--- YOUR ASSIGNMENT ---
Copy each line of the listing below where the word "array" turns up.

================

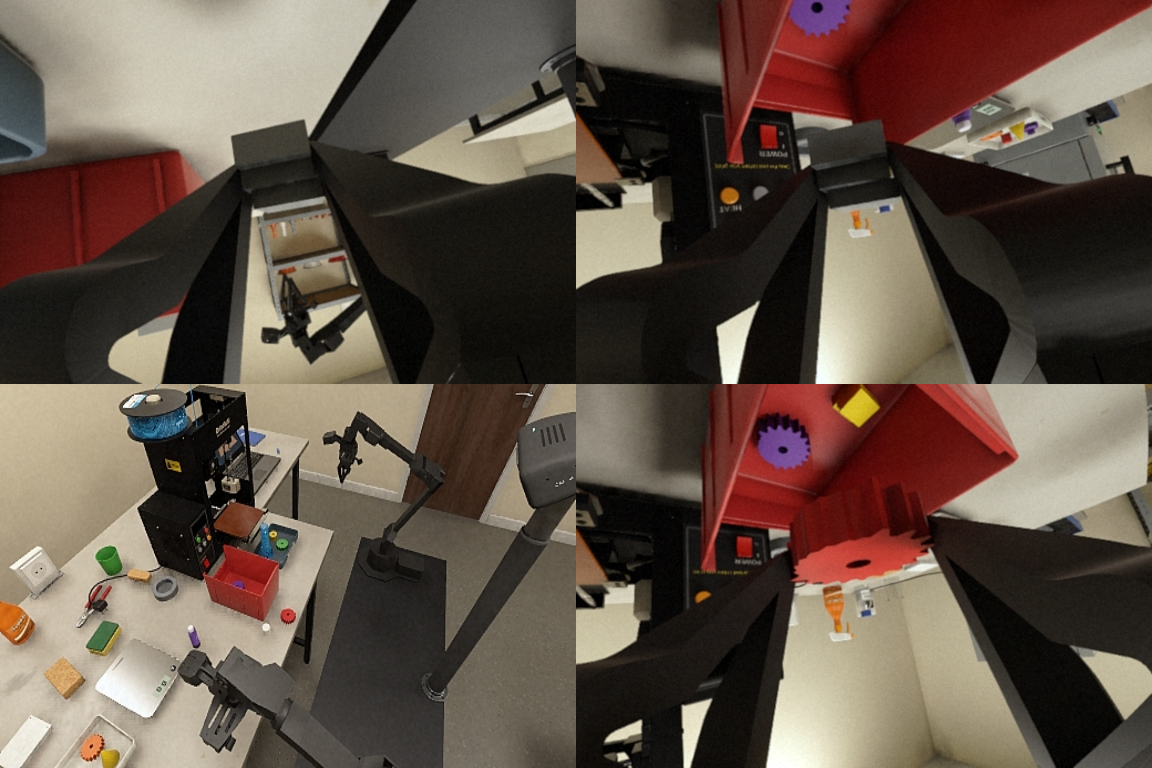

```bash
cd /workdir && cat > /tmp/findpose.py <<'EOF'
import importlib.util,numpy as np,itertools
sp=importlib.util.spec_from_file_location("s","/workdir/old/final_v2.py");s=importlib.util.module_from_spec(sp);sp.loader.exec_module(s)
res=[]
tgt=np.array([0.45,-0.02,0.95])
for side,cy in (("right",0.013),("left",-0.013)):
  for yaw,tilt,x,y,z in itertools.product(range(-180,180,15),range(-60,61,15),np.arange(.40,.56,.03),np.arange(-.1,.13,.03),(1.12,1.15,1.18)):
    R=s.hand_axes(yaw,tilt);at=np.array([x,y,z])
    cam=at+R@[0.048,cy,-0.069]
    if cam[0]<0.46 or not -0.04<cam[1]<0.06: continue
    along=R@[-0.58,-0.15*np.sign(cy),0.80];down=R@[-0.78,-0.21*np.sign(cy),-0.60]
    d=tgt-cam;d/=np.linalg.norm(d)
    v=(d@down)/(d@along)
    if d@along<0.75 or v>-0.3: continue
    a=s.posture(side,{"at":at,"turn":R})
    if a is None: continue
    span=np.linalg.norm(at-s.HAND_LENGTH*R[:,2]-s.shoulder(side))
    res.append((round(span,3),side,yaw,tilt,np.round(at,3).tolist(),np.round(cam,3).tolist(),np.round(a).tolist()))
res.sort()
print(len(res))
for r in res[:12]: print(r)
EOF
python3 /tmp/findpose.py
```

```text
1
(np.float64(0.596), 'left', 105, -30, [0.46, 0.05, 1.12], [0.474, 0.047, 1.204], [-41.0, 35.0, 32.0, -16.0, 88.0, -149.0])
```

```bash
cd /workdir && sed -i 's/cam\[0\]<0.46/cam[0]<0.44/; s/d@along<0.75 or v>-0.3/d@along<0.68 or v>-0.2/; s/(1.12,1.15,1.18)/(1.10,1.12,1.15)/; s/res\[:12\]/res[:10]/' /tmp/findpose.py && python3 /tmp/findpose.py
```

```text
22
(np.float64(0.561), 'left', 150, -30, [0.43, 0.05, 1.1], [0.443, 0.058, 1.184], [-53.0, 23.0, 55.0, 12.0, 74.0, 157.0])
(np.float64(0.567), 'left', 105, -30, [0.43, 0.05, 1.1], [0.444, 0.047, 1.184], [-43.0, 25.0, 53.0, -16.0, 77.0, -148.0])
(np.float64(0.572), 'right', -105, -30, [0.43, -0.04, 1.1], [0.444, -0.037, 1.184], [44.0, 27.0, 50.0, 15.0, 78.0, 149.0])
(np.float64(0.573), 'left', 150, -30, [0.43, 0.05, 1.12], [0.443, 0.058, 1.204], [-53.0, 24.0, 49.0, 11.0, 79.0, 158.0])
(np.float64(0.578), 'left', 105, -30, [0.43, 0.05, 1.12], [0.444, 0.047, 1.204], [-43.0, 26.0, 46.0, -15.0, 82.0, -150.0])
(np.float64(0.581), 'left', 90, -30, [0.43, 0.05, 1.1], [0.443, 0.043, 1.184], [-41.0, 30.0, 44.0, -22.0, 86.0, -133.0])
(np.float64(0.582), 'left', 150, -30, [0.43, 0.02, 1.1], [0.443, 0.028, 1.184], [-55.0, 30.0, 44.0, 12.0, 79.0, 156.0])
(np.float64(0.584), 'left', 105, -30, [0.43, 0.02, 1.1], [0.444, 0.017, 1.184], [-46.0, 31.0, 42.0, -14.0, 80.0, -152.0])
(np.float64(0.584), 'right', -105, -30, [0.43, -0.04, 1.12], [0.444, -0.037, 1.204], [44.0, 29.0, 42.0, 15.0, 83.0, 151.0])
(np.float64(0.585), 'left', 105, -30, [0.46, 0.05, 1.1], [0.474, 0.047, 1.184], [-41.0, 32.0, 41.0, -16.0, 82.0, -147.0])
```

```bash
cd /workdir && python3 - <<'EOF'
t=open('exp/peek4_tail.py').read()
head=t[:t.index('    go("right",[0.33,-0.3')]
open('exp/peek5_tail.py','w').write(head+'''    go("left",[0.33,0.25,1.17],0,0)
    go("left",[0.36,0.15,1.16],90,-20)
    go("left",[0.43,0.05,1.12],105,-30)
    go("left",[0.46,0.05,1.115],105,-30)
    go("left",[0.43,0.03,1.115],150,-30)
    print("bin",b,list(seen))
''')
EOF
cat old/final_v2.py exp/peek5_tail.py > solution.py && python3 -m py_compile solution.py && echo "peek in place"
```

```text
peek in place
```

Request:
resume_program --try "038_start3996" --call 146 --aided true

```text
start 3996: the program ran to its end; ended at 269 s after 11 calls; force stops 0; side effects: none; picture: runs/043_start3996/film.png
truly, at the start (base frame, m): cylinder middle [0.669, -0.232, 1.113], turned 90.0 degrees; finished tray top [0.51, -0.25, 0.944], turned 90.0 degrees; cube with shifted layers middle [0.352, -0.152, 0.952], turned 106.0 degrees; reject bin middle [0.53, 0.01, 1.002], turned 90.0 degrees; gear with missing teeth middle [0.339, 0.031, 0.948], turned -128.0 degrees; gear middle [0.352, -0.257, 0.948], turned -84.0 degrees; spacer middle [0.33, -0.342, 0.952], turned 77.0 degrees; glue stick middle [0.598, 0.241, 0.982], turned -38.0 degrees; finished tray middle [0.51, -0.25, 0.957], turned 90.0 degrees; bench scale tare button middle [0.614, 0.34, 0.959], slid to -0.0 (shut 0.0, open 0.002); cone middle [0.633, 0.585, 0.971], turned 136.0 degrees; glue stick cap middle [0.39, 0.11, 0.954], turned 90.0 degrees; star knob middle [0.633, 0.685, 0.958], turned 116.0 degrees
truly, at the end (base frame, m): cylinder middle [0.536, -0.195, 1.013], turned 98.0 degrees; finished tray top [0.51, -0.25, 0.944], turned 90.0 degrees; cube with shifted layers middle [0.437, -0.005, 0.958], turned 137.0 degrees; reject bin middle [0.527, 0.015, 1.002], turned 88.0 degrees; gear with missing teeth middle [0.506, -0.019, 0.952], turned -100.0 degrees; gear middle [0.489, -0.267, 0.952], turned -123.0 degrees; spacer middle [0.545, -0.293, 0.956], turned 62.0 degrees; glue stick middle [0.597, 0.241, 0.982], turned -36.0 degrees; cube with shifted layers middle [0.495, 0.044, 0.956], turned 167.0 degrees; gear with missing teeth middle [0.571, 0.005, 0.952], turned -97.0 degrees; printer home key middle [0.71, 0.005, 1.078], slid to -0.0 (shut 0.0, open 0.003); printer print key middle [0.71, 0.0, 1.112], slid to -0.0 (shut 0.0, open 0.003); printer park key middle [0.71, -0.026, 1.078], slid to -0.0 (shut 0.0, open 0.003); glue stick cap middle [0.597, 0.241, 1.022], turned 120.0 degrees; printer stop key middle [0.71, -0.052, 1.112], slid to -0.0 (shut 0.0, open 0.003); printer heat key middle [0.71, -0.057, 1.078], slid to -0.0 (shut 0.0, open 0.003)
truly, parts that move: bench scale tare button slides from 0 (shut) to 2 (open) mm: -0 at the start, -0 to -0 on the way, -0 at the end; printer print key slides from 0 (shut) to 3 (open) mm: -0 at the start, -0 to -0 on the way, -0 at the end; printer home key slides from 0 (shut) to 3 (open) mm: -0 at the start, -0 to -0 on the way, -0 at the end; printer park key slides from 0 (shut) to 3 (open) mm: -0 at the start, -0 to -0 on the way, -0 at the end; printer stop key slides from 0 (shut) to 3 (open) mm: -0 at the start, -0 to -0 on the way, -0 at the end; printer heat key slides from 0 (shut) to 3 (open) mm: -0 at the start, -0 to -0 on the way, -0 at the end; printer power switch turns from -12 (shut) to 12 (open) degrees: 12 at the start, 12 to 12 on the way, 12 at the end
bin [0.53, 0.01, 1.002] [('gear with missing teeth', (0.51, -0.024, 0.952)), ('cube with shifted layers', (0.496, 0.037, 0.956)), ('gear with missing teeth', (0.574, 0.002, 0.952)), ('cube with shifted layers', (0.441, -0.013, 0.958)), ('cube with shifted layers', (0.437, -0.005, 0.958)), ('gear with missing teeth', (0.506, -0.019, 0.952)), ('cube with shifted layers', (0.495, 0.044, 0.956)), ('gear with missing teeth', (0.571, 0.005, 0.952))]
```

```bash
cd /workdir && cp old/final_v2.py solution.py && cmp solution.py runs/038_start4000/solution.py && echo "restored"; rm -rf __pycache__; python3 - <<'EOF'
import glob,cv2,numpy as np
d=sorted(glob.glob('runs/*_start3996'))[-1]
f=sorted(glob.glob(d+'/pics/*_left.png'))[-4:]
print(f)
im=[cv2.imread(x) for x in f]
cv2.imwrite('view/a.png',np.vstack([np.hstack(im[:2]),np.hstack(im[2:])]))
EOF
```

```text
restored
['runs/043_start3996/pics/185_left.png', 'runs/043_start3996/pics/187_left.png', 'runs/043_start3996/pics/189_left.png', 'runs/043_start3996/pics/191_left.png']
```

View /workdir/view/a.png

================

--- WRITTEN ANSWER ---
tgt=np.array([0.45,-0.02,0.95])
    R=s.hand_axes(yaw,tilt);at=np.array([x,y,z])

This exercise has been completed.